Associate Professor of Medicine
Division
Clinical Pharmacology

Assistant Professor of Medicine, Division of Clinical Pharmacology

Professional Bio

Annet Kirabo, PhD, is an Assistant Professor of Medicine in the Division of Clinical Pharmacology within the Department of Medicine at Vanderbilt University Medical Center.
Dr. Kirabo is interested in understanding the role of inflammation in hypertension.

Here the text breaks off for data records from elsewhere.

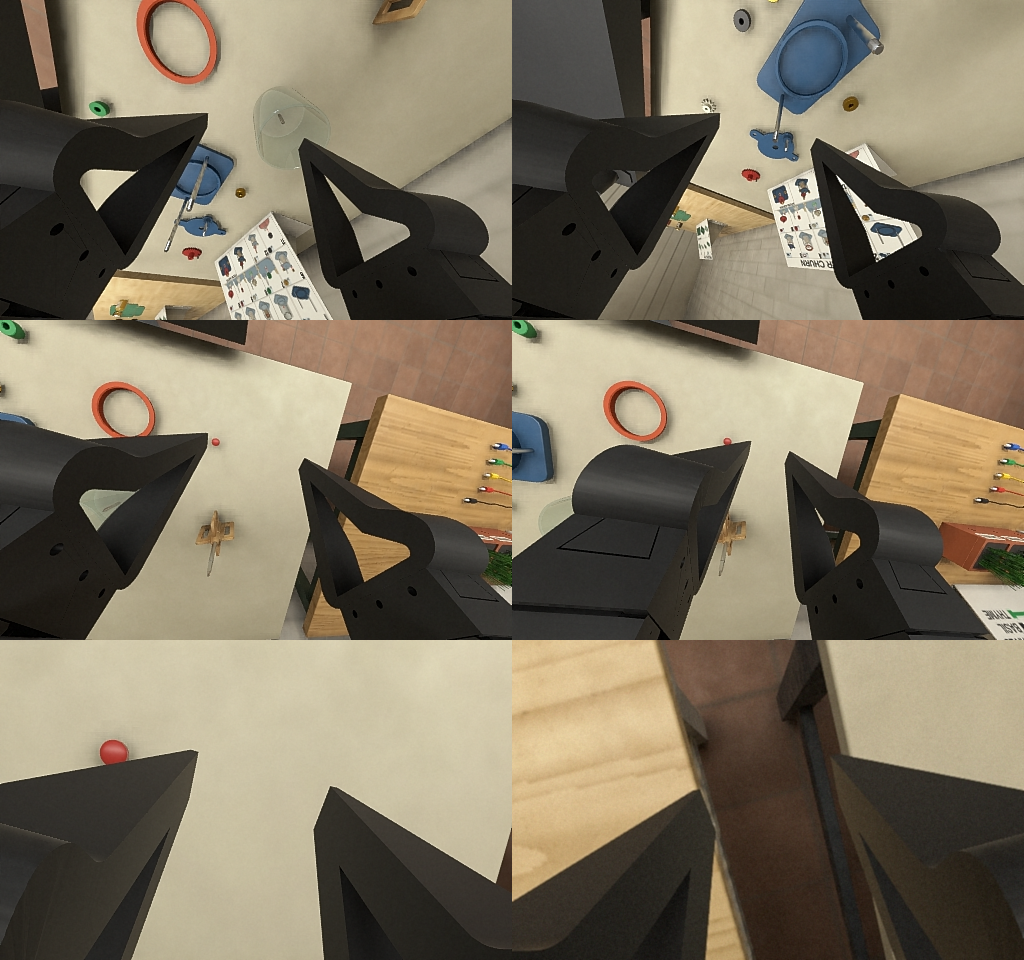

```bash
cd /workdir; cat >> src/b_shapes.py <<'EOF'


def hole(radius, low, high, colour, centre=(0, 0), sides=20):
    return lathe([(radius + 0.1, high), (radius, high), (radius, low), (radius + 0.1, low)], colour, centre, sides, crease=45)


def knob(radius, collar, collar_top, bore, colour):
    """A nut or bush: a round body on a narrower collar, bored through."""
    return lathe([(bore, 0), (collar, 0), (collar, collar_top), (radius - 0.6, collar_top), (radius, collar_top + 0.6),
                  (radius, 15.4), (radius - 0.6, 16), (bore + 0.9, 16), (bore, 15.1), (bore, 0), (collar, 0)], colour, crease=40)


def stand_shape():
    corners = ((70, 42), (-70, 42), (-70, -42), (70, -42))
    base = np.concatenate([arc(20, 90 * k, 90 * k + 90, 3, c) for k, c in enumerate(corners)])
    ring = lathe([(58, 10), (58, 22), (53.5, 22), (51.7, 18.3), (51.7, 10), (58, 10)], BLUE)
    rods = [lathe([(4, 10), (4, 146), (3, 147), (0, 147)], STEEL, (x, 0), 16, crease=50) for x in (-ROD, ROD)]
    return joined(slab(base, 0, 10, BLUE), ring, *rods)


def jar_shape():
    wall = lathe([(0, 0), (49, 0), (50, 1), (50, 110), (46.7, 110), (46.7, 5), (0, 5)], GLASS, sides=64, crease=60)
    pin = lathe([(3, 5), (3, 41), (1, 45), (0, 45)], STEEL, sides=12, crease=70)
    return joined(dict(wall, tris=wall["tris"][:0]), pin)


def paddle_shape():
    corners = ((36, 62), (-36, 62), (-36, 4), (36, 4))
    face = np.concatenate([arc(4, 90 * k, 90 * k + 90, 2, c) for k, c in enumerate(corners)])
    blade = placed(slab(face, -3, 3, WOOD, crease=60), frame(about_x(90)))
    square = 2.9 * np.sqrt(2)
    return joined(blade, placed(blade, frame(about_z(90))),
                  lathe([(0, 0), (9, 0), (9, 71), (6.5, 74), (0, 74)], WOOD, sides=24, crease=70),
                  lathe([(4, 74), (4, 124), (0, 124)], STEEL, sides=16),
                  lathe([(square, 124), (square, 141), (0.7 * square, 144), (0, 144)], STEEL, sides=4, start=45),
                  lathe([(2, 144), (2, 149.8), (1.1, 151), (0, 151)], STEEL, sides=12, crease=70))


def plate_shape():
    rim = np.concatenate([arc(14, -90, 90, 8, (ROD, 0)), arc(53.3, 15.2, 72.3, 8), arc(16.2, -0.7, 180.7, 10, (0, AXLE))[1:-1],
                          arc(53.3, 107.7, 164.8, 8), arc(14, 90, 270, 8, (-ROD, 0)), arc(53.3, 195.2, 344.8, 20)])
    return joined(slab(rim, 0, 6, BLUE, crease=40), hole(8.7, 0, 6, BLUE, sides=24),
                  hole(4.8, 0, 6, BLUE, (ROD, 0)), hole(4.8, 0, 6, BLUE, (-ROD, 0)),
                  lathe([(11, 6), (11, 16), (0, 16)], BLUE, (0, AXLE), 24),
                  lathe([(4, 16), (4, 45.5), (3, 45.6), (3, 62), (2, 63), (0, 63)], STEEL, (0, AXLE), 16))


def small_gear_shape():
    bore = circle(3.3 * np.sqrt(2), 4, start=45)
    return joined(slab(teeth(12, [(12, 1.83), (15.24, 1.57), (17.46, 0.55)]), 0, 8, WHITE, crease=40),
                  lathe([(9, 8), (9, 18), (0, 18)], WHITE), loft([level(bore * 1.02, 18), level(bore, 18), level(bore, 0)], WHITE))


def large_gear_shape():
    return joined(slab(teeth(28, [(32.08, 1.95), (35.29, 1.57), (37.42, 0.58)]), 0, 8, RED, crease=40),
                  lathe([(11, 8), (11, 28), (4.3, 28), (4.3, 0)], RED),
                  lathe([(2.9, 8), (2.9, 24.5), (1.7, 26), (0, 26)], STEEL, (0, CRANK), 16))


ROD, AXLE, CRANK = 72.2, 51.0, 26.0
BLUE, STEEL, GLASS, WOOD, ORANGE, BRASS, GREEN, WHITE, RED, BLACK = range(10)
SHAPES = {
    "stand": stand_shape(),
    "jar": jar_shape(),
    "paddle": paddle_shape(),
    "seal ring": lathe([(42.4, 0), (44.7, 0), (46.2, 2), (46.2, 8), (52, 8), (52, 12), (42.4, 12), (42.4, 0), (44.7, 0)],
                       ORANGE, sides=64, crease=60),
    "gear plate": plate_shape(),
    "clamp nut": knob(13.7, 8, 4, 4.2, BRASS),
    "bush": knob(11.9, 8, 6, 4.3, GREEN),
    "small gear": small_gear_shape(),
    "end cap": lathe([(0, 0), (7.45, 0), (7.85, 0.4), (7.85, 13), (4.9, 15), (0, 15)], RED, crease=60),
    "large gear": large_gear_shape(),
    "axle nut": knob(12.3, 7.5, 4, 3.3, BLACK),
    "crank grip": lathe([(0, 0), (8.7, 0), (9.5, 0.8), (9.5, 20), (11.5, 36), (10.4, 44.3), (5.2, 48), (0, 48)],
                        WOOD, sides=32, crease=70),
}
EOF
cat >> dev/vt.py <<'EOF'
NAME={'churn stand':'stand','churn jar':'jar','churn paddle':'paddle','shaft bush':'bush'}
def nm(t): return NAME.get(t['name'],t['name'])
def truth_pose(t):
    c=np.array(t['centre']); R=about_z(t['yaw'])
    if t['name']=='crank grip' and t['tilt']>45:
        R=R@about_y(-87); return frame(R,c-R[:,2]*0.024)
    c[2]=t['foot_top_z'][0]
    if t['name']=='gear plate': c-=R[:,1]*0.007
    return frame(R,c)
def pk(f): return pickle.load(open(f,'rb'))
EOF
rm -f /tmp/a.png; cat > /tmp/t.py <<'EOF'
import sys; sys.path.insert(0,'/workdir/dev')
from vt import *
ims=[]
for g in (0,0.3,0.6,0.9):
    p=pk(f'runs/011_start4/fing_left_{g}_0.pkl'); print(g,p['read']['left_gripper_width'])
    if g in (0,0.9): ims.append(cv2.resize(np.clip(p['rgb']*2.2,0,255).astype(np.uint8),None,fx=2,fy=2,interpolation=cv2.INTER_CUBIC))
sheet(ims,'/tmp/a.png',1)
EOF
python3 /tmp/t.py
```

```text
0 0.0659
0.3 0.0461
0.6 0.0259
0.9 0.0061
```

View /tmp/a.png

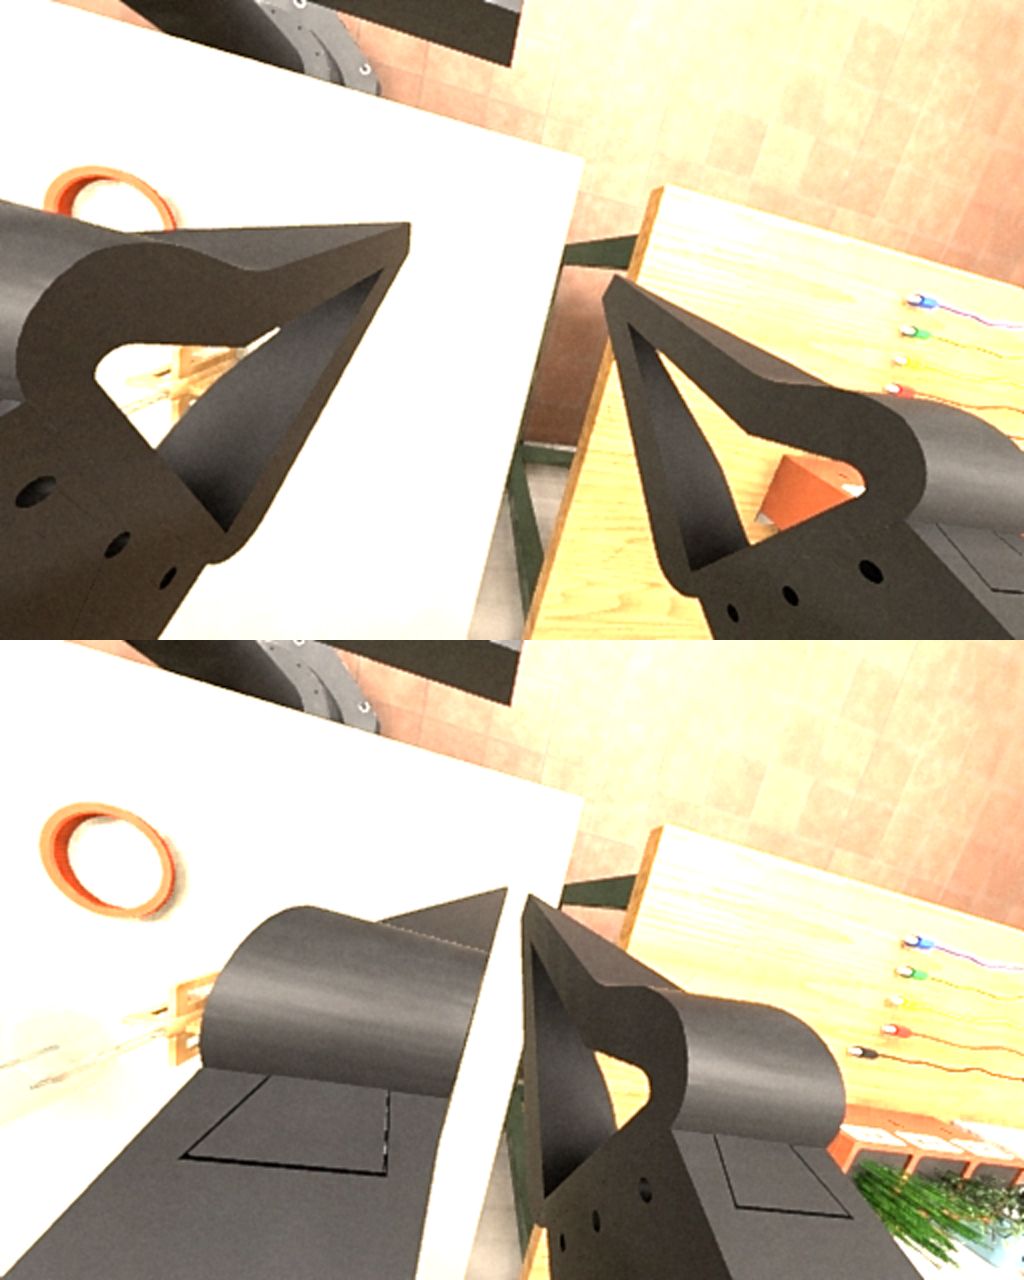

She obtained her PhD from the Department of Physiology and Functional Genomics at the University of Florida College of Medicine. During her PhD training, she was awarded an American Heart Association (AHA) predoctoral fellowship to determine the specific involvement of vascular smooth muscle cell expression of Jak2 in the pathogenesis of cardiovascular disease.

As a postdoctoral research fellow under the mentorship of Dr. David Harrison at Vanderbilt, she has investigated the role of inflammation in hypertension. Her studies have found that hypertension leads to activation of antigen presenting dendritic cells and that this is superoxide- and isoketal-mediated. She was awarded an AHA postdoctoral fellowship to complete these studies, which are now published in the Journal of Clinical Investigation.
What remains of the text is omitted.